Next, fully connected layers featured by the network parameters play an important role in the establishment of classification layer. The fully connected layer feeds the features, that are extracted from the convolutional layer, back to a typical softmax classifier. It is worth noting that each output of the node from the softmax classifier is a probability, serving as the discriminative factor for our classification. In the stage of backpropagation, the cross-entropy error function (namely loss funtion) is used to measure the distance between probability for each classification and original distribution, which can be defined as follows:

$$\underset{\mathsf{\Theta }}{\mathrm{argmin}}\mathcal{L}\left(y,\widehat{y};\mathsf{\Theta }\right)=-\sum _i^N{y}_i\times log\left({\widehat{y}}_i\right),$$

(3)

where ${\widehat{y}}_i$ denotes the probability for i-th classification; $\mathsf{\Theta }$ represents the parameters of neural network. By minimizing the objective function $\mathcal{L}$, the parameters of neural network is refined with Stochastic Gradient Descent (SGD) automatically. It should be noted that the goal of loss function in this paper is to discriminate among different camera models.

In this paper, we adopt the CNN architecture similar to our prior work [47]. Since the input data, referring to as patches, are not very large, the neural network should be good at analyzing difference between the pixel and its neighboring counterparts, and have a strong predictive ability to characterize feature maps. In general, a too-wide network architecture cannot fully learn the feature map; a too-deep network architecture might cause increment of the computational complexity. Hence, our proposed network is neither too deep nor too wide. In this context, we mainly focus on the design of fusion map for splicing detection and localization, but not for specific description of CNN module (the readers may refer to [47] for details).

Different our previous work [47] mainly analyzing the image features characterizing different source camera models, in this paper, we adopt a CNN architecture equipped with content-texture module, and leverage a reliability fusion map to refine extracted features for dealing with the problem of tampering detection and localization.

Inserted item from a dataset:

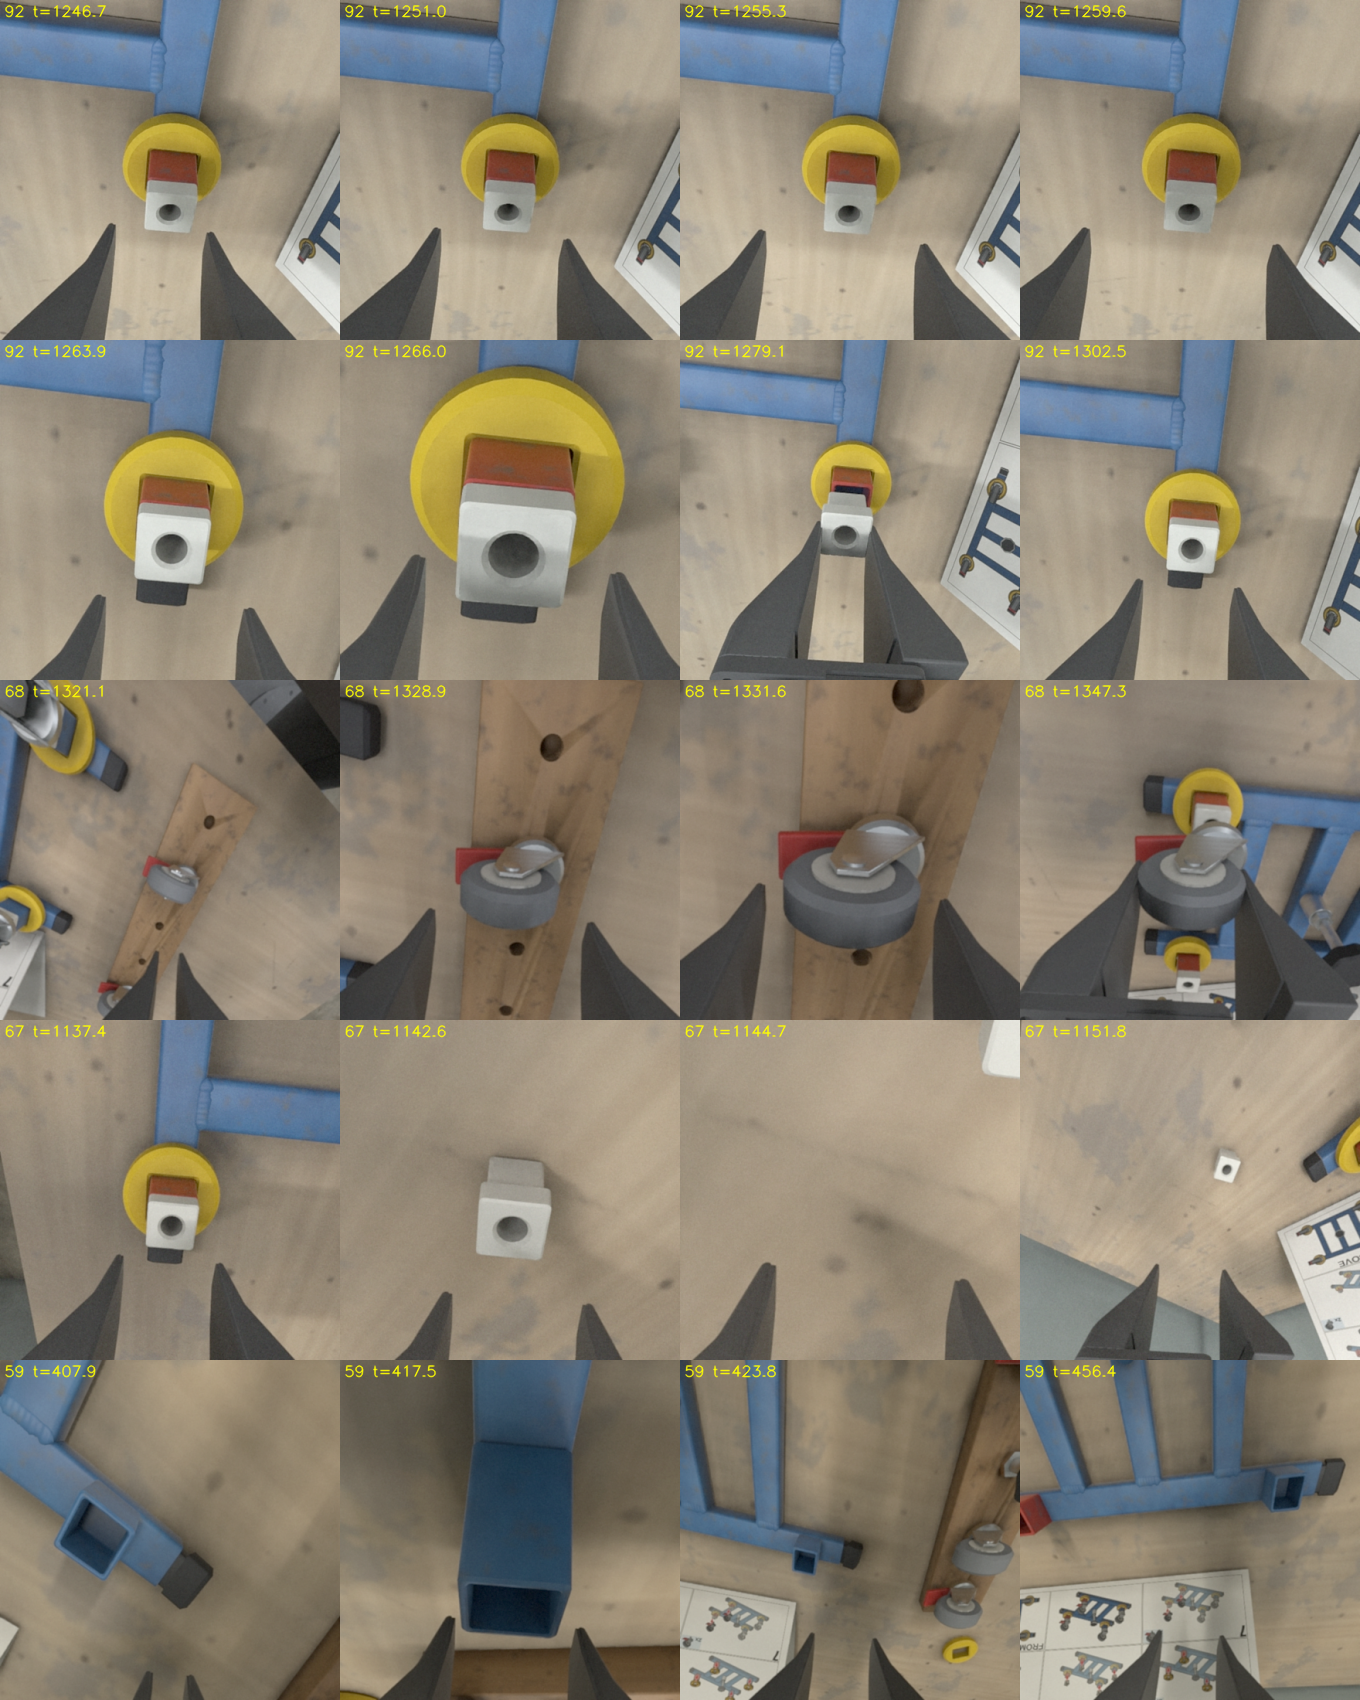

3.2.2. Content-Texture Module

When dealing with a low texture patch, the performance of the CNN module should be further enhanced. Inspired by the algorithm proposed in [37], we use the texture quality measure standard to define a patch texture, formulated as follows:

$$Q=\frac{1}{3}\sum _{c\in R,G,B}^{}[\alpha \times \beta ({\mu }_c-{{\mu }_c}^2)+(1-\alpha )(1-e^{\gamma {\sigma }_c})],$$

(4)

where three parameters $\alpha$, $\beta$ and $\gamma$ are used to assign the weights into ${\mu }_c-{\mu }_c^2$ and $1-e^{\gamma {\sigma }_c}$. ${\mu }_c$ and ${\sigma }_c$, $c\in \{R,G,B\}$ respectively denote the mean and standard deviation of ${\mathbf{P}}_{i,j}$ for each color channel. In our experiment, $\alpha =0.7$, $\beta =4$ and $\gamma =ln\left(0.01\right)$. $Q_{i,j}$ for each patch is normalized into the range $\left[0,1\right]$. As a decisive factor, texture quality suppresses ambiguous classification of CNN over the low-texture regions while further enhancing prediction accuracy in high-texture regions, leading to decreasing the mismatch of classifications.

3.3. Reliability Fusing

One cannot guarantee that all regions contain adequate statistical information for tampering localization, especially dealing with low-texture regions. In addition, the output result from our CNN module contains the probability vector for each camera model, meaning that it is more than just a binary (true or false) classification. The detection result of the adjacent patches may influence that of the central inspected patch. For instance, if the result of the patch generated by the CNN module has the large probability as a tampering sample while the results of its adjacent neighbors as pristine, it is reasonable that the probability of detection mismatch has increased. To achieve improvement in detection and localization accuracy, the reliability-fusing operation is thus proposed in this context. For clarity, we illustrate an example of the proposed RFM algorithm (see Figure 4). Let us give the specific description of RFM algorithm, involving three following factors:

• Patch texture $Q_{i,j}$. The parameter $Q_{i,j}$ can provide information about content texture of inquiry patch, which tends to be low for flat patches and high for patches with high variance. Since CNN module cannot perform in low-texture regions as well as in high-texture regions, let us accordingly decrease CNN confidence ${\mathbf{F}}_{i,j}$ in low-texture regions.
• CNN confidence ${\mathbf{F}}_{i,j}$. ${\mathbf{F}}_{i,j}$ represents the output result of the CNN module extracted from ${\mathbf{P}}_{i,j}$, among which sum of all vectors equals to 1. Rather than truncating confidence ${\mathbf{F}}_{i,j}$ by an empirical threshold, our proposed algorithm combines the CNN confidence for each patch, meaning that the algorithm accumulates the CNN confidence ${\mathbf{F}}_{i,j}$ of adjacent patches around the inspected (or central) patch.
• Density distribution ${\rho }_{i,j}$. ${\rho }_{i,j}$ represents a tampering ratio of K adjacent patches. ${\rho }_{i,j}$ is proposed to remove the mismatched results generated by the CNN confidence ${\mathbf{F}}_{i,j}$. The larger ${\rho }_{i,j}$ indicates the more forged adjacent patches around the inspected patch.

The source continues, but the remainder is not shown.